Speaking to LouthNow.ie, Domhnall Lennon of Ardee Coach Trim said, “It’s been crazy. The plan was to do 800, that was what Maeve Hennessy and Rebecca Finn were looking for. There was some shortage and we saw an opportunity to try and help them out. We have all the equipment there and with donations of materials, we went ahead. We got scrubs from Rebecca and reversed engineered them by striping them down into templates and using the technology we have to digitise them and put them on to the cutting machine.”

Up to 80% of the workforce at Ardee Coach Trim remain on site to produce the scrubs, known as ‘Becks Scrubs’. Businesses such as Seamie Walsh Interiors, Kearney’s Ardee, Douglas Nurseries and The Fabric Shop offered up materials to be used to making the clothing, while John McCabe Motors and Farrell Furniture were among the first local businesses to offer financial support for the endeavour. The Wee County Vintage Club also donated money.

“Everyone is so willing to help. It’s unbelievable,” Domhnall continued. “It just shows the generosity of people. It shows how much we underestimate the generosity of people.”

Domhnall’s brother Eoin made appearances on LMFM’s Late Lunch programme with Gerry Kelly on Wednesday and Thursday this week, after each of which, the company was inundated with offers of funding, materials, manufacturing assistance and requests for scrubs.

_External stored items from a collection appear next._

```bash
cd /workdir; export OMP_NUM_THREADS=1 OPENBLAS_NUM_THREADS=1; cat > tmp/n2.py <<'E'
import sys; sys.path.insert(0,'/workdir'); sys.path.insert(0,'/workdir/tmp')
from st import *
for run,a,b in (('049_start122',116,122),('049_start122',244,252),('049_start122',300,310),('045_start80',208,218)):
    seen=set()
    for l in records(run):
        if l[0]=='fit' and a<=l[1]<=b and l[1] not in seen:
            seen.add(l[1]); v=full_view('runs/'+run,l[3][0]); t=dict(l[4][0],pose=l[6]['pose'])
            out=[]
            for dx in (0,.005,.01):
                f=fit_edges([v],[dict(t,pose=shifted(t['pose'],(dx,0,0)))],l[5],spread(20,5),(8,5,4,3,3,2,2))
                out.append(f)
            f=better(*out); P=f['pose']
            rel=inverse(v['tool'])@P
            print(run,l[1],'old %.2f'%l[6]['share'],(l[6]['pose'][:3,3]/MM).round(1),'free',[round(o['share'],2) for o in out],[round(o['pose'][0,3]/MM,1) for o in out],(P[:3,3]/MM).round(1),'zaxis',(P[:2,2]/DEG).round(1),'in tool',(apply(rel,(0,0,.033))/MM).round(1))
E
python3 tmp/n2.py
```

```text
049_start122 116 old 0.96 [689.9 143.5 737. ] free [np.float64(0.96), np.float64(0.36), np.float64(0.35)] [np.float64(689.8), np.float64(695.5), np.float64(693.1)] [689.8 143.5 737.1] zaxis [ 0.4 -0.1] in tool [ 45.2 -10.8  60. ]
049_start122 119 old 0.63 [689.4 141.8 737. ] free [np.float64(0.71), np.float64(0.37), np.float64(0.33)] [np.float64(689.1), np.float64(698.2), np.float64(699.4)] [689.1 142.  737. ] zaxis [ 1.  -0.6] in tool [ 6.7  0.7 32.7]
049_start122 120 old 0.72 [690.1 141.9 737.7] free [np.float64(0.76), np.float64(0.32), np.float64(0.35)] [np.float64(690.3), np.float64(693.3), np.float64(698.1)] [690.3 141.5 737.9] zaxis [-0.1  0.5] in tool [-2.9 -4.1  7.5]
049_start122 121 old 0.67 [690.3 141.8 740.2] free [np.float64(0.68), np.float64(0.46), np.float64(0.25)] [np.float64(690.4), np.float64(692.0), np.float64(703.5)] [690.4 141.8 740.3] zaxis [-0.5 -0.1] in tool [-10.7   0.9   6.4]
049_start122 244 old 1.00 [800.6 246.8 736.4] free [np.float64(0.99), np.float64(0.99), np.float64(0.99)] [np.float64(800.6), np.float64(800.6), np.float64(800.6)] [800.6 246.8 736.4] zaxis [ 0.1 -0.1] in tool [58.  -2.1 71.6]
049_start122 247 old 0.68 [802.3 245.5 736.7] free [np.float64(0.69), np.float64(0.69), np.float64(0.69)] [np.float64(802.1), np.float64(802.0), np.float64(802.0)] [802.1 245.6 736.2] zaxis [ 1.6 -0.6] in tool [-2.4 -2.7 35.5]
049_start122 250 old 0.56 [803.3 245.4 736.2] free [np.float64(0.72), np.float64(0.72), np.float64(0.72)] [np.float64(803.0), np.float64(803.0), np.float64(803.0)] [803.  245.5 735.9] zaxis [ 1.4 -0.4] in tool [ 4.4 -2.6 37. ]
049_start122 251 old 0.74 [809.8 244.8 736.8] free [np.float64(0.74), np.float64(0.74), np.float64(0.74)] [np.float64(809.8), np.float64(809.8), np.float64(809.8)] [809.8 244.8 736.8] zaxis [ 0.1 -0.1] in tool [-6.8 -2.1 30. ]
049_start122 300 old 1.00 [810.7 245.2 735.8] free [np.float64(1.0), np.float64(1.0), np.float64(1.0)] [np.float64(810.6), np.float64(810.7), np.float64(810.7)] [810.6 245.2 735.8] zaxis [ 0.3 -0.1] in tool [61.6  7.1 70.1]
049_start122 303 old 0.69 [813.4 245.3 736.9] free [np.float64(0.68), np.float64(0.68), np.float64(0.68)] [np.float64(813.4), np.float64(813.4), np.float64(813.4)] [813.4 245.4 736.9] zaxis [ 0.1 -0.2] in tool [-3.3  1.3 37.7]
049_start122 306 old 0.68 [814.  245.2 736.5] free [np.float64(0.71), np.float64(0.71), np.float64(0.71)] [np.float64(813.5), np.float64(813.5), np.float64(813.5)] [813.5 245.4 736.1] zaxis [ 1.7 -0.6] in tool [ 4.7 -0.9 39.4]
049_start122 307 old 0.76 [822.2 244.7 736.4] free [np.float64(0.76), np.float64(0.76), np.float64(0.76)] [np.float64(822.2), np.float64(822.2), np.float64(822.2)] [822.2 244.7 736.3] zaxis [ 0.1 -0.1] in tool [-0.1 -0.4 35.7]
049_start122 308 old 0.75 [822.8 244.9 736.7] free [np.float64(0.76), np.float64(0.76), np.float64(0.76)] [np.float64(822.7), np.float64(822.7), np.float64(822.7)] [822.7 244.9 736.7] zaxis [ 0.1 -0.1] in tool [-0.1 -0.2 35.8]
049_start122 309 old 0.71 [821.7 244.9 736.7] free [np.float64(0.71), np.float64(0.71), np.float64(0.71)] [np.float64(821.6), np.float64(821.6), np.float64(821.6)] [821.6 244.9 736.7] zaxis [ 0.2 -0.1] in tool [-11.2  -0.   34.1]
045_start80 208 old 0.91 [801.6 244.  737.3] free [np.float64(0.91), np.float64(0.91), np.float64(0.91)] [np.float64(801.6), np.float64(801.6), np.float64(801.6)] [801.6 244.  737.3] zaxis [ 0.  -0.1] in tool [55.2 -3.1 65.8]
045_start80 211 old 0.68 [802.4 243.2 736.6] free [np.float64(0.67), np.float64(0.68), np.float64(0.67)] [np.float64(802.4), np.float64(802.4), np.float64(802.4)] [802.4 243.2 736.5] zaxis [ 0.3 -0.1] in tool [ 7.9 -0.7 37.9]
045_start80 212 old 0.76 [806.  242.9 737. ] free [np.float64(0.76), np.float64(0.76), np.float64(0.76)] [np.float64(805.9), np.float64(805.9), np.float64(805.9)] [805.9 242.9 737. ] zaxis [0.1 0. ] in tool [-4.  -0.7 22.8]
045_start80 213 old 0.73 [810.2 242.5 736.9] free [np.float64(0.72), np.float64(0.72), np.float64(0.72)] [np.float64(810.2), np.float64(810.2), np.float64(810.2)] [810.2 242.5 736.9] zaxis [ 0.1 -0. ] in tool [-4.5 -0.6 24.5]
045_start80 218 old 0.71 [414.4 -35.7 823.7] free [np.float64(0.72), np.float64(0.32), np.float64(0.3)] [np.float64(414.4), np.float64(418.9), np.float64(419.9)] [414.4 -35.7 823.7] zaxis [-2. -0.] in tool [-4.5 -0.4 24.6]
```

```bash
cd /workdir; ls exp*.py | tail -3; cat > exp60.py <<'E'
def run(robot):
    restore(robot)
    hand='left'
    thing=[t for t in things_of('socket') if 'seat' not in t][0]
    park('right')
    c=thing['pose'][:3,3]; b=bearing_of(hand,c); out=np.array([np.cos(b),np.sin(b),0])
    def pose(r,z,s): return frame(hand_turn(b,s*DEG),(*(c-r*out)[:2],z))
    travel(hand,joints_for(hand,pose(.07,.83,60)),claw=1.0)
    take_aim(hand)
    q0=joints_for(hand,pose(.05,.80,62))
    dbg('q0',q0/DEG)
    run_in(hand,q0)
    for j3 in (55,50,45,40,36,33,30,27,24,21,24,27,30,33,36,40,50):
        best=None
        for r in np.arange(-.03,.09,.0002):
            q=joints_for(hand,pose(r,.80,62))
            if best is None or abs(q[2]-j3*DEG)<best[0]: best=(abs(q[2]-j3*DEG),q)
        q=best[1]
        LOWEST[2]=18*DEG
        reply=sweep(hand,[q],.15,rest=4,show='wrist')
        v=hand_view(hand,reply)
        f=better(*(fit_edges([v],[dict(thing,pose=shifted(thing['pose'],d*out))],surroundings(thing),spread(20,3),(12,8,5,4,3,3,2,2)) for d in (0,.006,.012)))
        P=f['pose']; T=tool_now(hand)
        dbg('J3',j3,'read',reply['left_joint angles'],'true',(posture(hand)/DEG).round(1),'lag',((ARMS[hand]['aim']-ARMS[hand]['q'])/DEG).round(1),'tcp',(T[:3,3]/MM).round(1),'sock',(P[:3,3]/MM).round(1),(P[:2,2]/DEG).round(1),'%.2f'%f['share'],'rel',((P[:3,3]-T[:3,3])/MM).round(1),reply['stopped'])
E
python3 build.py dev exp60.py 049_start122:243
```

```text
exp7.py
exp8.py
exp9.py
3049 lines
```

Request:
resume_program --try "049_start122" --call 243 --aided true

Requests for clothing have come from hospitals, doctor’s surgeries and nursing homes as close as Ardee, Drogheda, Cavan and Bettystown and as far as Limerick, while the HSE have contacted the company to directly procure protective clothing and other materials. Coach Trim say these latest orders will keep their staff at work for a number of weeks.

“We have probably 80% of staff working,” Domhnall explained. “Some have gone home to their own countries and others are staying away for other reasons. One member of staff has a wife who is getting cancer treatment. He is staying away and that is fully understandable. A large number of our staff are foreign nationals. Three lads drove home on Saturday, to Romania. They couldn’t get any flights.


“At the moment, we can put out 200 a day but come Monday, we can put out 600 a day. That is because other staff are working on work for Irish Rail, the Dart, the Luas and Dublin Bus. That is another rush job, for all the social distancing.

“We’ve had people working nights and some friends have helped us too, to get through it all. We’re at full capacity. We would have closed up on Saturday if not for the work making scrubs or at least had a skeleton staff in to support Dublin Bus on any essential work needed,” Domhnall added.

In a social media post on Friday, announcing that the GoFundMe was to close having surpassed their target and with HSE orders incoming, Domhnall said, “There are enough quality manufacturers and companies in Ireland that could and can make all of these PPE items needed by the HSE and others. It’s at times like these that remind me of the slogan ‘Buy Irish’.

The sense of community and generosity engendered across Louth, but specifically in mid-Louth and Ardee over the last four days feels very Irish, indeed.